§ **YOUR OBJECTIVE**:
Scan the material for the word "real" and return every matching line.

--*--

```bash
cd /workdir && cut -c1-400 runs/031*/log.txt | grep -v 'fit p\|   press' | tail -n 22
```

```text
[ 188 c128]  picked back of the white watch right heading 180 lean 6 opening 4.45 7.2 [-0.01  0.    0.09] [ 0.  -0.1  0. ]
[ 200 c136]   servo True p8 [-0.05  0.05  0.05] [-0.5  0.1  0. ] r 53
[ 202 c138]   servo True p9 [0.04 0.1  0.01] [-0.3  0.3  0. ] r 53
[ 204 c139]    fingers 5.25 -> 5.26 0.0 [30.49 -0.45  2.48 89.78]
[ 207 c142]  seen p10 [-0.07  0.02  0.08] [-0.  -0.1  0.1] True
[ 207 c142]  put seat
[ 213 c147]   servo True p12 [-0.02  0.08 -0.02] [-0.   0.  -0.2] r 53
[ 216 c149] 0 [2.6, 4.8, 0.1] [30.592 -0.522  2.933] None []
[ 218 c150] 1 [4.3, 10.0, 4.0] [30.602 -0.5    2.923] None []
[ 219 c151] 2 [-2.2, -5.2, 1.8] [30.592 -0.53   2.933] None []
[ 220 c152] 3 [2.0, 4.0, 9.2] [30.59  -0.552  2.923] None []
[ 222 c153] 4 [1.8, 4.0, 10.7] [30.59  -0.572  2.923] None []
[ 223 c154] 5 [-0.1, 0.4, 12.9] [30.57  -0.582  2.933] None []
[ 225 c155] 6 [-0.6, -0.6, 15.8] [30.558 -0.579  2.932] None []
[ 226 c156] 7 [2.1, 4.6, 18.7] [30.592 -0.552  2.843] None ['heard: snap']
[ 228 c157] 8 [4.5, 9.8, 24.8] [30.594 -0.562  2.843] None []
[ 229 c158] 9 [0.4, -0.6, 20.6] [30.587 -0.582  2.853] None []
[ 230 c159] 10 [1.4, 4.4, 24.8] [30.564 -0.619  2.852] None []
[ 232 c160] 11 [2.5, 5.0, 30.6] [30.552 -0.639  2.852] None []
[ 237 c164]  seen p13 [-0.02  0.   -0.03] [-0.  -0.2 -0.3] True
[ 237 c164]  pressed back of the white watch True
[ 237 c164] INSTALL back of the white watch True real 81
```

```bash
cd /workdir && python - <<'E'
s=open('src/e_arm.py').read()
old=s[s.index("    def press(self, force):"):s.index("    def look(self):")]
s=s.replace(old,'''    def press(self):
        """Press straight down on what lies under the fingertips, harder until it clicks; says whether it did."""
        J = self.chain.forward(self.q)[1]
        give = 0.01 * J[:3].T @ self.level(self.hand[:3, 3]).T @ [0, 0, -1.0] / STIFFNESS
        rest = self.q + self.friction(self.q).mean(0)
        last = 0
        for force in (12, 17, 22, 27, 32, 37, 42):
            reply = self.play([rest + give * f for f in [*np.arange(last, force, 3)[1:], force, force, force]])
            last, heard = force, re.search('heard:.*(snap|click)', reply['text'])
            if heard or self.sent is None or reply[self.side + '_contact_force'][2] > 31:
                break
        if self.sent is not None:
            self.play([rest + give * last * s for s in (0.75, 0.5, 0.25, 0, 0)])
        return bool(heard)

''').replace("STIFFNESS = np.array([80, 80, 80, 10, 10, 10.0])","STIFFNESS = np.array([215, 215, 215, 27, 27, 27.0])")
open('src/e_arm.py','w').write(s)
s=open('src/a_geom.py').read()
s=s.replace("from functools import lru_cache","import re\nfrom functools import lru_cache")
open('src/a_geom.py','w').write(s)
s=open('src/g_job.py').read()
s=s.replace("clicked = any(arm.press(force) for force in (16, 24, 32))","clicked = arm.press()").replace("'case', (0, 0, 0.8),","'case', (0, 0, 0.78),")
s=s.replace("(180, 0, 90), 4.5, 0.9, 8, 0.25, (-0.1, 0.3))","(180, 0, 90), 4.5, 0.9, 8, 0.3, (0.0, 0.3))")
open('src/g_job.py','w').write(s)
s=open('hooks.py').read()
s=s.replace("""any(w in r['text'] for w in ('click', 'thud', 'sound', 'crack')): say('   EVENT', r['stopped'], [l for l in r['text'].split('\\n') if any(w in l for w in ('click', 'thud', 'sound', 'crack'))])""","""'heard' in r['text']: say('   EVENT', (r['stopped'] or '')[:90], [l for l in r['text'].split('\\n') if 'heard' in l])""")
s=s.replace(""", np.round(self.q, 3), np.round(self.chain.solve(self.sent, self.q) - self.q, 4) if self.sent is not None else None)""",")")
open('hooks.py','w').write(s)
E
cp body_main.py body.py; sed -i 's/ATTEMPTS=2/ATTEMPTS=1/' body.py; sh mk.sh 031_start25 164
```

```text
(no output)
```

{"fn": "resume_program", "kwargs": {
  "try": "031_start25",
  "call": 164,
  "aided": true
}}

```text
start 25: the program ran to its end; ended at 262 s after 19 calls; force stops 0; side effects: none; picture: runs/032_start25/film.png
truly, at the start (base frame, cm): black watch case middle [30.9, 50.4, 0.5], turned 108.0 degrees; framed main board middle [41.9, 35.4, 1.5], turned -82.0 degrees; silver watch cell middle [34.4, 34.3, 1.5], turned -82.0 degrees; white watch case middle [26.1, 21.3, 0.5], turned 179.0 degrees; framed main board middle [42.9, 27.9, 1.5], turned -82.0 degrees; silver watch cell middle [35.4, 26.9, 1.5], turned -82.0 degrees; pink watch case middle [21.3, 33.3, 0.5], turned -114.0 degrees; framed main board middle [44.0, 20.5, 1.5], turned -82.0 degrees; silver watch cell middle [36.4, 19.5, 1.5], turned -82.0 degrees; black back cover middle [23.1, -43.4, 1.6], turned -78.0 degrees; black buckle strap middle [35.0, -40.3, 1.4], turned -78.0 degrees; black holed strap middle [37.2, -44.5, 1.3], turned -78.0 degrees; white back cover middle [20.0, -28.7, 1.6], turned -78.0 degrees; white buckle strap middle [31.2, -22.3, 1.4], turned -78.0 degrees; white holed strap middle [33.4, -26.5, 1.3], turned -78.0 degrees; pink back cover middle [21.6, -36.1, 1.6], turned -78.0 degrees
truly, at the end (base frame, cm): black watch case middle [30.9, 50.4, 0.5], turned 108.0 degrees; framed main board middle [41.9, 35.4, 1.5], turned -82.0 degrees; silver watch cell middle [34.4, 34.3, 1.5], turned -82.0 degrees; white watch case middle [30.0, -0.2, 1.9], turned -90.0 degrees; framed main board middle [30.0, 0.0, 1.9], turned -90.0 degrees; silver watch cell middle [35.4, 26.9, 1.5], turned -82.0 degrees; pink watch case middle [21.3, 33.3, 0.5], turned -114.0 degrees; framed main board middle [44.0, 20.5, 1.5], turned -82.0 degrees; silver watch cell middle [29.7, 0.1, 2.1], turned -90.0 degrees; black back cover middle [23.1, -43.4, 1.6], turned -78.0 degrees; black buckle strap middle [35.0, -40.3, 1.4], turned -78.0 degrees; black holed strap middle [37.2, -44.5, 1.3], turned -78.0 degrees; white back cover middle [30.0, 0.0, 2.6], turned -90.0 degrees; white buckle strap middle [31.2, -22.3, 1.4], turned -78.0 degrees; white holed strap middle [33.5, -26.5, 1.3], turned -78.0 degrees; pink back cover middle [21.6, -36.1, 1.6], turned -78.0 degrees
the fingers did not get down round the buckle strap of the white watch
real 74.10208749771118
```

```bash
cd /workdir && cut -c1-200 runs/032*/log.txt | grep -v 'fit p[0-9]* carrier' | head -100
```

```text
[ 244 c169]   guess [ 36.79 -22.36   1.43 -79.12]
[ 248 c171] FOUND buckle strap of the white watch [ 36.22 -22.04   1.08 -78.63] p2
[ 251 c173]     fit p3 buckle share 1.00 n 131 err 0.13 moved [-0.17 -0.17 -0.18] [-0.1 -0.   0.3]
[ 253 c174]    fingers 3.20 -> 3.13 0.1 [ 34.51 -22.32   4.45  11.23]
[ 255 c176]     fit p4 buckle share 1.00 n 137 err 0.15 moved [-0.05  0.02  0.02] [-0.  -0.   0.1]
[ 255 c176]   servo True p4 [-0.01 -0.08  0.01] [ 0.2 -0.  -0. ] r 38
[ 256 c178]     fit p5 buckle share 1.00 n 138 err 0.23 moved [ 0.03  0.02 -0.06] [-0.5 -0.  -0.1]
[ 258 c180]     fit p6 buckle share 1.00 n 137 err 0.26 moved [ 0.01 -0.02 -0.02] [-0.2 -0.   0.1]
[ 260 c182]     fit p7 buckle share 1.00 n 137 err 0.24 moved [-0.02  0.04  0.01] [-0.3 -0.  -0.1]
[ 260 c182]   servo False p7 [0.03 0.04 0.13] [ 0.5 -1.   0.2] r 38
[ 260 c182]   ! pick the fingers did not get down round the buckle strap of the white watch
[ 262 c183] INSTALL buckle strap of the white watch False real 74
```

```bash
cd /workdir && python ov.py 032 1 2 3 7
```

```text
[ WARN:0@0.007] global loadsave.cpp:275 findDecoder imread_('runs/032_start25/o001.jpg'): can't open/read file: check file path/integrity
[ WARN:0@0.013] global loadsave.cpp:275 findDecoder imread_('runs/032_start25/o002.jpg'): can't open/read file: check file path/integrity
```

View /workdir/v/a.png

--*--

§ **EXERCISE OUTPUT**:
[ 237 c164] INSTALL back of the white watch True real 81
real 74.10208749771118
[ 262 c183] INSTALL buckle strap of the white watch False real 74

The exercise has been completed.